Tverberg's theorem states that for any $k \ge 2$ and any set $P \subset \mathbb{R}^d$ of at least $(d + 1)(k - 1) + 1$ points in $d$ dimensions, we can partition $P$ into $k$ subsets whose convex hulls have a non-empty intersection. The associated search problem of finding the partition lies in the complexity class $\text{CLS} = \text{PPAD} \cap \text{PLS}$, but no hardness results are known. In the colorful Tverberg theorem, the points in $P$ have colors, and under certain conditions, $P$ can be partitioned into colorful sets, in which each color appears exactly once and whose convex hulls intersect. To date, the complexity of the associated search problem is unresolved. Recently, Adiprasito, Barany, and Mustafa gave a no-dimensional Tverberg theorem, in which the convex hulls may intersect in an approximate fashion. This relaxes the requirement on the cardinality of $P$. The argument is constructive, but does not result in a polynomial-time algorithm. We present a deterministic algorithm that finds for any $n$-point set $P \subset \mathbb{R}^d$ and any $k \in \{2, \dots, n\}$ in $O(nd \lceil{\log k}\rceil)$ time a $k$-partition of $P$ such that there is a ball of radius $O\left((k/\sqrt{n})\mathrm{diam(P)}\right)$ that intersects the convex hull of each set. Given that this problem is not known to be solvable exactly in polynomial time, our result provides a remarkably efficient and simple new notion of approximation. Our main contribution is to generalize Sarkaria's method to reduce the Tverberg problem to the Colorful Caratheodory problem (in the simplified tensor product interpretation of Barany and Onn) and to apply it algorithmically. It turns out that this not only leads to an alternative algorithmic proof of a no-dimensional Tverberg theorem, but it also generalizes to other settings such as the colorful variant of the problem.
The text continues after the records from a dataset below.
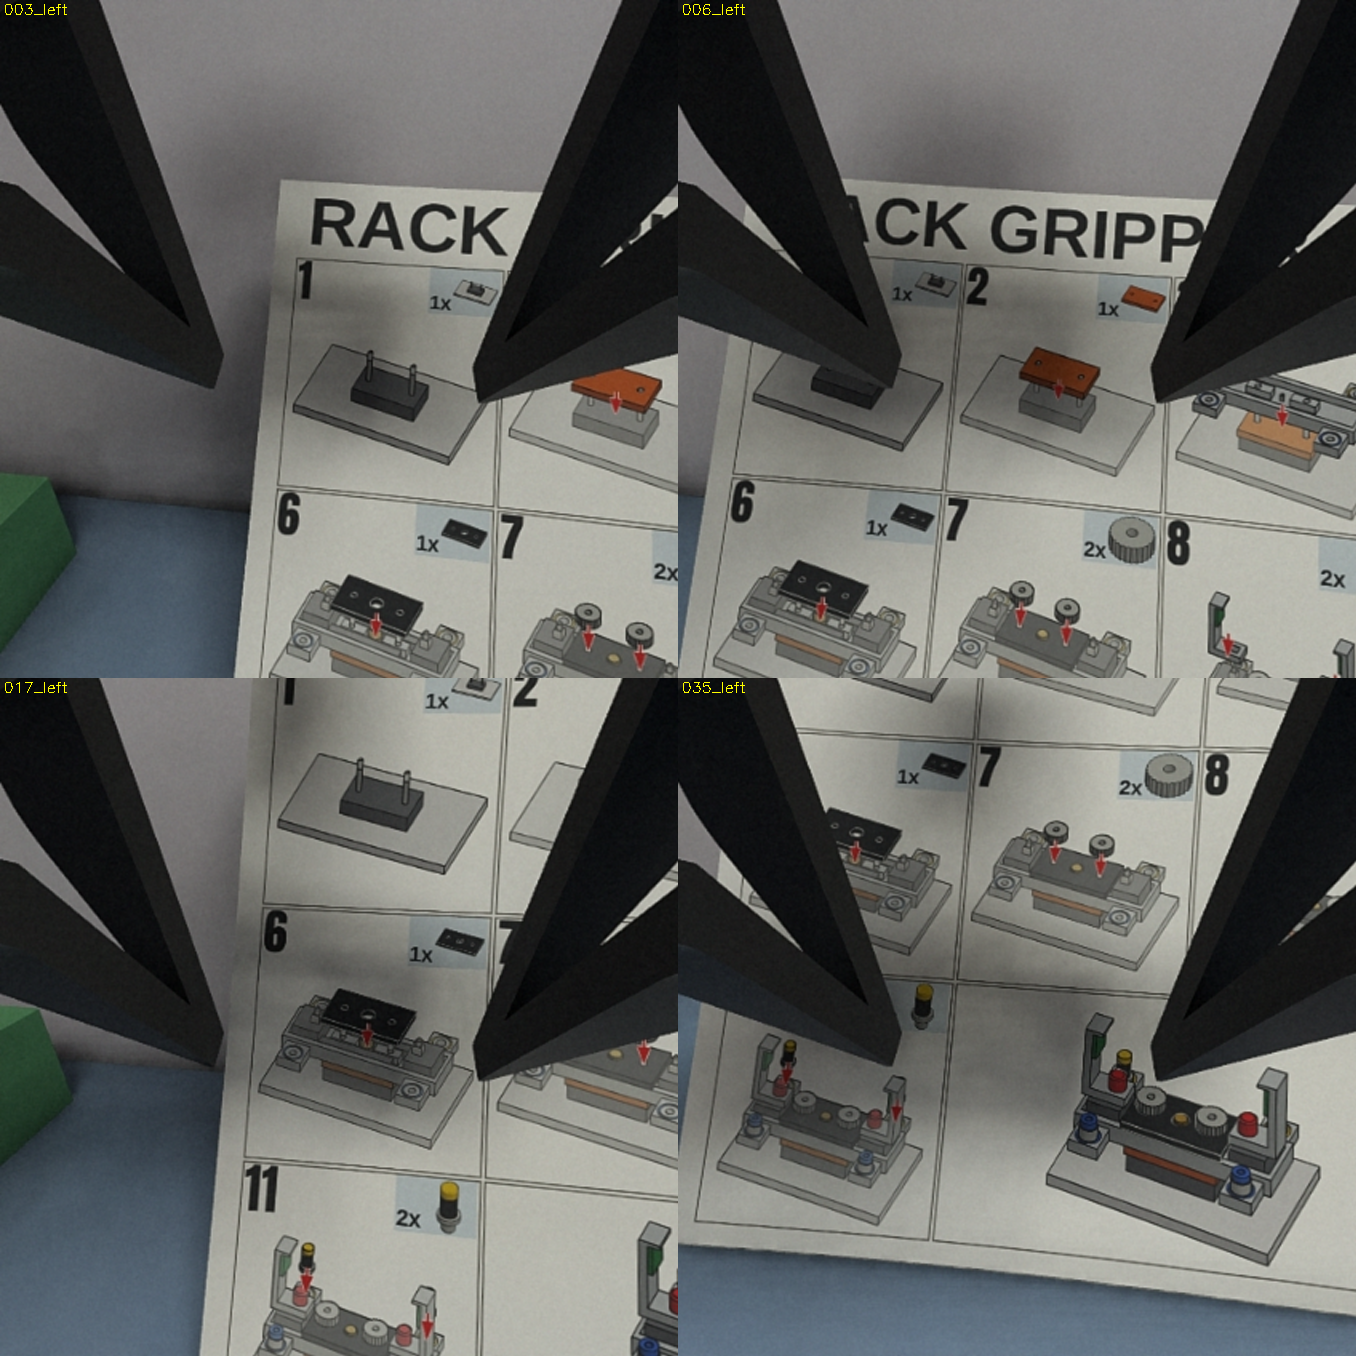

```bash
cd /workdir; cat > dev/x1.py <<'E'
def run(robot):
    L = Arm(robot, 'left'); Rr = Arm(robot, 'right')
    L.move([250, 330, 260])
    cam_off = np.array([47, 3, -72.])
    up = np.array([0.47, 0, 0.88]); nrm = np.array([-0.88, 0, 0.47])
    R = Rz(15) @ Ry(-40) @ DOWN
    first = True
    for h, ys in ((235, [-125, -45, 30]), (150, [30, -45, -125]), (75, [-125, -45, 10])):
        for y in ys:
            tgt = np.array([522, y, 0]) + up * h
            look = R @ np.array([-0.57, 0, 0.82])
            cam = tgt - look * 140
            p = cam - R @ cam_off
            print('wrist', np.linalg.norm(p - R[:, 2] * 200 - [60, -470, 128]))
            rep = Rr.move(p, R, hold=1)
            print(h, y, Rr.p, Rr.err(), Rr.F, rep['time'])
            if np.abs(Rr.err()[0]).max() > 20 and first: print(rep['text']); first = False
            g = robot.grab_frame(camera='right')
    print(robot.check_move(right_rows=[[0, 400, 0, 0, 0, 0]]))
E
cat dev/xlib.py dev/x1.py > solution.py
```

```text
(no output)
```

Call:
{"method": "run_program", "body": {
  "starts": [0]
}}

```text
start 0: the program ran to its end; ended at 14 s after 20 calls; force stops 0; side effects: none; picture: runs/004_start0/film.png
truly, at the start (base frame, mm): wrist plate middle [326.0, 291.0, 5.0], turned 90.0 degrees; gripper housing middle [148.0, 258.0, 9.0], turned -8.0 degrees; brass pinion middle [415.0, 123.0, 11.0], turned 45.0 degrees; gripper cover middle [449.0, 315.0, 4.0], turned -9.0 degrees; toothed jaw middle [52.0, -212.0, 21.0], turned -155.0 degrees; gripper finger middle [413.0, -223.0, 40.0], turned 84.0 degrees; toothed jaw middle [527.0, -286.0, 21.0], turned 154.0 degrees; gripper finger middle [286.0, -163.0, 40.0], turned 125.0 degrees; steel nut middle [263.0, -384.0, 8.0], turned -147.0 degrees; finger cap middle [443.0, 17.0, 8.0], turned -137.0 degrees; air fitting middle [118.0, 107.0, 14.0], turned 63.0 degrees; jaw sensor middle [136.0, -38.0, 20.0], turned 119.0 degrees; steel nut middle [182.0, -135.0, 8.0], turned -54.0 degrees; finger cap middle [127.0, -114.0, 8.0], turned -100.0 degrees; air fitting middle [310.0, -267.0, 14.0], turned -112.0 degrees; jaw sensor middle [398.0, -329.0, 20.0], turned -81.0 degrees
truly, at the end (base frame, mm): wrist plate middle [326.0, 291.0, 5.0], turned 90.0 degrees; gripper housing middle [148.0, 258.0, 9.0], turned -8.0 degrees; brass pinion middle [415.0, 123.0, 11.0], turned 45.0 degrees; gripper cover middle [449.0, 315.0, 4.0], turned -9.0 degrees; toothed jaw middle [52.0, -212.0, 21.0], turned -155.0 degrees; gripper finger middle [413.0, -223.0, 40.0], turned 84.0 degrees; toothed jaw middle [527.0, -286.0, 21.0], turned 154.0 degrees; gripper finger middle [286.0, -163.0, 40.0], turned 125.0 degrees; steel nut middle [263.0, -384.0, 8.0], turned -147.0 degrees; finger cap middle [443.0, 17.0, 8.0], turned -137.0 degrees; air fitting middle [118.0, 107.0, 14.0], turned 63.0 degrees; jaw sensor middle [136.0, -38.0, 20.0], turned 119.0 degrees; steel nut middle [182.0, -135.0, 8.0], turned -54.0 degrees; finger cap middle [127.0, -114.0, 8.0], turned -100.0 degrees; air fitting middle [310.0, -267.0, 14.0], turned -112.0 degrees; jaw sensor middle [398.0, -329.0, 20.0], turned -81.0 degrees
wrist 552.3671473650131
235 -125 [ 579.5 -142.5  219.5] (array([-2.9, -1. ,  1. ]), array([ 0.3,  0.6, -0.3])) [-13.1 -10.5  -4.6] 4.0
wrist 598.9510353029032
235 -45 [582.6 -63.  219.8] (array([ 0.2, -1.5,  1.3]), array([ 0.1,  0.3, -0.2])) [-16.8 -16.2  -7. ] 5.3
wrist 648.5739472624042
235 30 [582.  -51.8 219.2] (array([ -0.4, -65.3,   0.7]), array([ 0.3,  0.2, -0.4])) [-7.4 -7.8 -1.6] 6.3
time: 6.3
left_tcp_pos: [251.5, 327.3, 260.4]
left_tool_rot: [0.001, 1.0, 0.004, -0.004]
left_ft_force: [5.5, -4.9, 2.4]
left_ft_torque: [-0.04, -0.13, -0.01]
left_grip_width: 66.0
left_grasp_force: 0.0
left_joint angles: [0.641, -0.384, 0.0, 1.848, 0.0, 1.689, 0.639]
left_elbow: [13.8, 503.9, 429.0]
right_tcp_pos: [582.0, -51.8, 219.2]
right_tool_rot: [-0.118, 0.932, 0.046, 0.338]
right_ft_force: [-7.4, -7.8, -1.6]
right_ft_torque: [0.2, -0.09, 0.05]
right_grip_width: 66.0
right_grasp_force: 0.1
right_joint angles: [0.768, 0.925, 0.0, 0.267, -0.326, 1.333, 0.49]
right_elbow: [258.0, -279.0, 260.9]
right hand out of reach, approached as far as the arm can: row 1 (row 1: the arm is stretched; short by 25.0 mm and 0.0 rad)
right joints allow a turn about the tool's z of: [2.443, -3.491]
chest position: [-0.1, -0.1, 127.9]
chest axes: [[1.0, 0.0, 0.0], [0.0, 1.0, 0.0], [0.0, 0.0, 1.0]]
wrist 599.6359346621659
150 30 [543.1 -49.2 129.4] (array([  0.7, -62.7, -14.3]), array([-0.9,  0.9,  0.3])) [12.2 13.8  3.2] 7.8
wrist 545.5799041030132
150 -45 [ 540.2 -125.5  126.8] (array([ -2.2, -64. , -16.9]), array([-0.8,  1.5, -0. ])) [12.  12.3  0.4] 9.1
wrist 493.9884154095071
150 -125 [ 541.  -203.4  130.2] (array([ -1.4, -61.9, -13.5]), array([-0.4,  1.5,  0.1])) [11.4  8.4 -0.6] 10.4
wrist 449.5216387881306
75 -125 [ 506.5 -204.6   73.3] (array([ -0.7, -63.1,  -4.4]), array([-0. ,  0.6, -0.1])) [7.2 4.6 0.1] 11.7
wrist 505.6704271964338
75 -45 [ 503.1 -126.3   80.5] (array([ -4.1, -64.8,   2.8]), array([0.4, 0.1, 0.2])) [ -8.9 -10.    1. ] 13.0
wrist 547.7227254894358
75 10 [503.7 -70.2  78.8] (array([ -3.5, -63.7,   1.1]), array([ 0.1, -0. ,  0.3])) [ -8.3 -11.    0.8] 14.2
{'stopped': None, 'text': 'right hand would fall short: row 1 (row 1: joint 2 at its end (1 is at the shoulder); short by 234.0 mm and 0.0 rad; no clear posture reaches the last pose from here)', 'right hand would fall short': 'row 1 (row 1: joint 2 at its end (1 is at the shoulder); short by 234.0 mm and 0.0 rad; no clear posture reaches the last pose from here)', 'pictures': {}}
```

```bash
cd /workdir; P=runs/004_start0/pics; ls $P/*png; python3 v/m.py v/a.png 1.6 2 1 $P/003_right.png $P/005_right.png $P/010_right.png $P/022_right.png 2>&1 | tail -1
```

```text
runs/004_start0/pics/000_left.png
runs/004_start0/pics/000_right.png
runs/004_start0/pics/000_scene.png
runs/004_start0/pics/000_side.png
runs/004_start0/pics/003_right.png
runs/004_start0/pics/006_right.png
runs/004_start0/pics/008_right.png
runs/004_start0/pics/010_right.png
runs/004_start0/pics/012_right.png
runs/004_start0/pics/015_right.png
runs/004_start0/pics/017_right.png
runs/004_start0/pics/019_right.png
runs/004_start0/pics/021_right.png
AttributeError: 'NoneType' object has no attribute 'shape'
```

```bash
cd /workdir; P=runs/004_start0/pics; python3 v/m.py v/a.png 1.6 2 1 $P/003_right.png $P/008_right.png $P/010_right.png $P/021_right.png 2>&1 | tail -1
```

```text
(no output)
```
翻译：Tverberg定理指出：对于任意 $k \ge 2$ 及 $d$ 维空间中至少包含 $(d+1)(k-1)+1$ 个点的点集 $P \subset \mathbb{R}^d$，总可将 $P$ 划分为 $k$ 个子集，使得这些子集的凸包存在非空交集。寻找该划分的关联搜索问题属于复杂度类 $\text{CLS} = \text{PPAD} \cap \text{PLS}$，但目前尚未发现其困难性结果。在彩色Tverberg定理中，点集 $P$ 中的点具有颜色，且在特定条件下，$P$ 可被划分为若干彩色集合——每个颜色恰好出现一次，且这些彩色集合的凸包存在交集。截至目前，该关联搜索问题的复杂度尚未解决。近期，Adiprasito、Barany 与 Mustafa 提出了一种无维数Tverberg定理，其中凸包可近似相交。该定理放宽了对 $P$ 基数的要求。其论证是构造性的，但未能给出多项式时间算法。我们提出一个确定性算法：对于任意 $n$ 点集 $P \subset \mathbb{R}^d$ 及任意 $k \in \{2, \dots, n\}$，可在 $O(nd \lceil{\log k}\rceil)$ 时间内找到一个 $k$-划分，使得存在一个半径为 $O\left((k/\sqrt{n})\mathrm{diam(P)}\right)$ 的球，该球与每个子集凸包相交。鉴于该问题目前尚无法在多项式时间内精确求解，我们的结果提供了一种极为高效且简洁的近似新概念。主要贡献在于推广了Sarkaria方法，将Tverberg问题约化为彩色Carathéodory问题（基于Barany与Onn的简化张量积解释），并对其进行算法化实现。事实证明，该方法不仅为无维数Tverberg定理提供了替代性算法证明，还能推广至该问题的彩色变体等其他场景。